ECT5日目 呂律回らず、何を言っているのか判然としない。右肩が痛い、と。


ECT後、昼食、主食5 副食4 摂取。飲水もしているが、17時45分夕食のため休憩室に車イスで連れていくも、ウトウトしており、ベッドに寝かせると、空をつかむ動作あり。せん妄? 

トロペロン、バルネチール、ロドピン中止


 


この日で、電気けいれんショック療法(ECT)の2クール目(16回)は一応終了した。(1クール目は13回。つまり慎吾さんは、計29回のECTを受けたことになる。)

 意識もはっきりせず、オムツをつけられ、食事もとれない状態であるにもかかわらず、ECTは予定通りすべて行われているのである。

車イスに乗っている人間である。医師や看護記録にもあるように、「せん妄?」「幻覚妄想」的になっている(もちろん、病気の症状ではなく、薬やECTの副作用である)患者に対してである。

 いったい何のための「治療」なのか? 何のためのECTなのか? 患者のどのような症状を抑えるための行為なのか? 

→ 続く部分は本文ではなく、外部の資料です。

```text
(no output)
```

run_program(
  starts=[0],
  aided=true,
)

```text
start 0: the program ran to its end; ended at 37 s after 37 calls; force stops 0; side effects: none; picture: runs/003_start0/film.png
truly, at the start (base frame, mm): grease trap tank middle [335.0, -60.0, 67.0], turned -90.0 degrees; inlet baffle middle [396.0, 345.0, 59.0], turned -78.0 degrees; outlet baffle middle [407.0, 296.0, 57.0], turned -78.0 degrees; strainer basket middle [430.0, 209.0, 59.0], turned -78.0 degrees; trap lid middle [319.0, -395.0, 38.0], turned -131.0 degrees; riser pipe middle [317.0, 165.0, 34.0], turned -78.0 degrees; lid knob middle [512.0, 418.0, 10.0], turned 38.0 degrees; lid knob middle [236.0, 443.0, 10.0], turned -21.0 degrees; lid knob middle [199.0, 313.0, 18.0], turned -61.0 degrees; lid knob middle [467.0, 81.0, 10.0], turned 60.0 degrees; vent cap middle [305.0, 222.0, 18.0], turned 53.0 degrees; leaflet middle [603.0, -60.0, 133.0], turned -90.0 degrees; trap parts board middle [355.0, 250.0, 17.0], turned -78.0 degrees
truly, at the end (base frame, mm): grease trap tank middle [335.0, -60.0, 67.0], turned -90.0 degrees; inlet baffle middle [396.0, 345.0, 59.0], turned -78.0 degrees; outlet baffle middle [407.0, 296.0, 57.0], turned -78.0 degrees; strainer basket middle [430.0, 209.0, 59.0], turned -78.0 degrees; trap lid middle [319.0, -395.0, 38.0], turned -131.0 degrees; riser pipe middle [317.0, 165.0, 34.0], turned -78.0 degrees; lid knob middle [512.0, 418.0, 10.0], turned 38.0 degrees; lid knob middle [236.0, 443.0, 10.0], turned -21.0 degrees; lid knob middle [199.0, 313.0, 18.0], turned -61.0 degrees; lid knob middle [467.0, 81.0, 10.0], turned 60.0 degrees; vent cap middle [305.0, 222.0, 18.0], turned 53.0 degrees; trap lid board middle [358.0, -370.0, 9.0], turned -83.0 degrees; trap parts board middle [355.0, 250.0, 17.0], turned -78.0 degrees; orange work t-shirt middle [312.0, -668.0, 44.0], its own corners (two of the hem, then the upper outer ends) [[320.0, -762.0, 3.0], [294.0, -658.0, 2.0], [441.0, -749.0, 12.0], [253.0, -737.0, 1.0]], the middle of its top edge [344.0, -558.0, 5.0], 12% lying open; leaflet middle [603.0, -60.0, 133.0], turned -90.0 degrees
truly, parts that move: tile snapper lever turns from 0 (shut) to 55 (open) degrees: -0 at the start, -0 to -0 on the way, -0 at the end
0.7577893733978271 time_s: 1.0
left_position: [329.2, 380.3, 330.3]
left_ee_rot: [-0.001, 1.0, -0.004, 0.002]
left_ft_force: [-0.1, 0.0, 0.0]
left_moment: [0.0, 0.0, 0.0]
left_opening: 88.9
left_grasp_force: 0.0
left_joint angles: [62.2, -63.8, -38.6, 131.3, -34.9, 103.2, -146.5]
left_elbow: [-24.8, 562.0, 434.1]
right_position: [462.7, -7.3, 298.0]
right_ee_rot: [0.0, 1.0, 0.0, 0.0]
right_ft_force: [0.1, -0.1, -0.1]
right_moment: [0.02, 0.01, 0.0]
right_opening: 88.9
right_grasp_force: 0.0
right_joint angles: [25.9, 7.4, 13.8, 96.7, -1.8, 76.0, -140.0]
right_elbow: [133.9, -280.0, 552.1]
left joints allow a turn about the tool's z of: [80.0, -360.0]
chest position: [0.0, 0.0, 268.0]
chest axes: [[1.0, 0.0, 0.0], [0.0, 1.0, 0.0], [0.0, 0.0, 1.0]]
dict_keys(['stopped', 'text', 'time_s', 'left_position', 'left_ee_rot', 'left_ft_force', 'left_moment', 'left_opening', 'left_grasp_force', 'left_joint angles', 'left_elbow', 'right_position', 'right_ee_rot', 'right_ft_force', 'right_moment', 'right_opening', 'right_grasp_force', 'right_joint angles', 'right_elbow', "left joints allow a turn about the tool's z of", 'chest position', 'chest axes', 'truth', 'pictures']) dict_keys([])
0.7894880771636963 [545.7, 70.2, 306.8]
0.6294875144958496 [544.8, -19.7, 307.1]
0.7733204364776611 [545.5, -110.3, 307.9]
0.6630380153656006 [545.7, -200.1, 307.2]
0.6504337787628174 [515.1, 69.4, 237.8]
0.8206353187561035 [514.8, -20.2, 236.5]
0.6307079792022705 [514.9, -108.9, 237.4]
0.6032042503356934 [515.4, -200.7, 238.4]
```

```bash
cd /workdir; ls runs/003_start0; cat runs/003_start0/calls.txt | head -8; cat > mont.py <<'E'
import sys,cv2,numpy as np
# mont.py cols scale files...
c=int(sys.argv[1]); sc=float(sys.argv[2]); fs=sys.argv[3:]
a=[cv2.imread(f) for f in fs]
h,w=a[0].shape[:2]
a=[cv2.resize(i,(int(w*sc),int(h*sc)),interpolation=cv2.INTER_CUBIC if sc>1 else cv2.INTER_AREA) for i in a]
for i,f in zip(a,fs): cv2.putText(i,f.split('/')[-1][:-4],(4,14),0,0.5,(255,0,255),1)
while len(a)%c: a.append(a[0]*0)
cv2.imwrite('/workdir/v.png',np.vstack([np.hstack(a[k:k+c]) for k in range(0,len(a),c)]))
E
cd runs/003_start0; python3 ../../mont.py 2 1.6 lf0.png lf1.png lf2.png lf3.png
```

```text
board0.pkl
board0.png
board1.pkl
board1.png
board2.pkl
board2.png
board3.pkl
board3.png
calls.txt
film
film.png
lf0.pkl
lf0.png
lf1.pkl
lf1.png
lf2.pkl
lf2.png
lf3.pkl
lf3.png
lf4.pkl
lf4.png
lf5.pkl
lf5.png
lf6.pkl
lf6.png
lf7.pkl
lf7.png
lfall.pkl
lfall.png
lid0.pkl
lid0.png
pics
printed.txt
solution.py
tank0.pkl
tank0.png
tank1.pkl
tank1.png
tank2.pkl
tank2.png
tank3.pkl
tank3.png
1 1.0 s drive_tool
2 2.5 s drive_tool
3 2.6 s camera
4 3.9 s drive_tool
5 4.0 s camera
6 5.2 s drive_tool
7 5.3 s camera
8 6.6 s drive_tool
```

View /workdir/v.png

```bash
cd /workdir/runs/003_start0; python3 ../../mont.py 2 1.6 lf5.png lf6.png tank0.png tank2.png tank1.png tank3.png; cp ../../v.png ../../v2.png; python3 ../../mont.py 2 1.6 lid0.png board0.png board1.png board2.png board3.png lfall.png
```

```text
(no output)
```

 あまりのやり方に、記録をこうして書き写していても、何やら胸のあたりがざわざわし、吐き気を催す。これが「医療」か?



 ECT終了後の8月4日の看護記録。

「何もないところをつかんだりする。表情、ぼおっとしている。ずっと休憩室で過ごす。

食事は飲みこみにくさあり。発語あるも不明瞭。空をつかむ動作あり。

 ぼおっとしているが、入眠することはない。易怒的になることはない。

車イスにて休憩室へ。食事介助、5分の2摂取。

休憩室で車イスから床に崩れ落ちていることあり。外見上異常なし。乗車時、疼痛訴え、Nsの手を振り払おうとすることあり。

Ns2人がかりで臥床させる。自分でも動こうとするが体がついていかない様子。タッチガード装着。

ブツブツ言ったり、シーツをいじったりする。発語不明瞭。」



 その後も慎吾さんは同様の状態が続くことになる。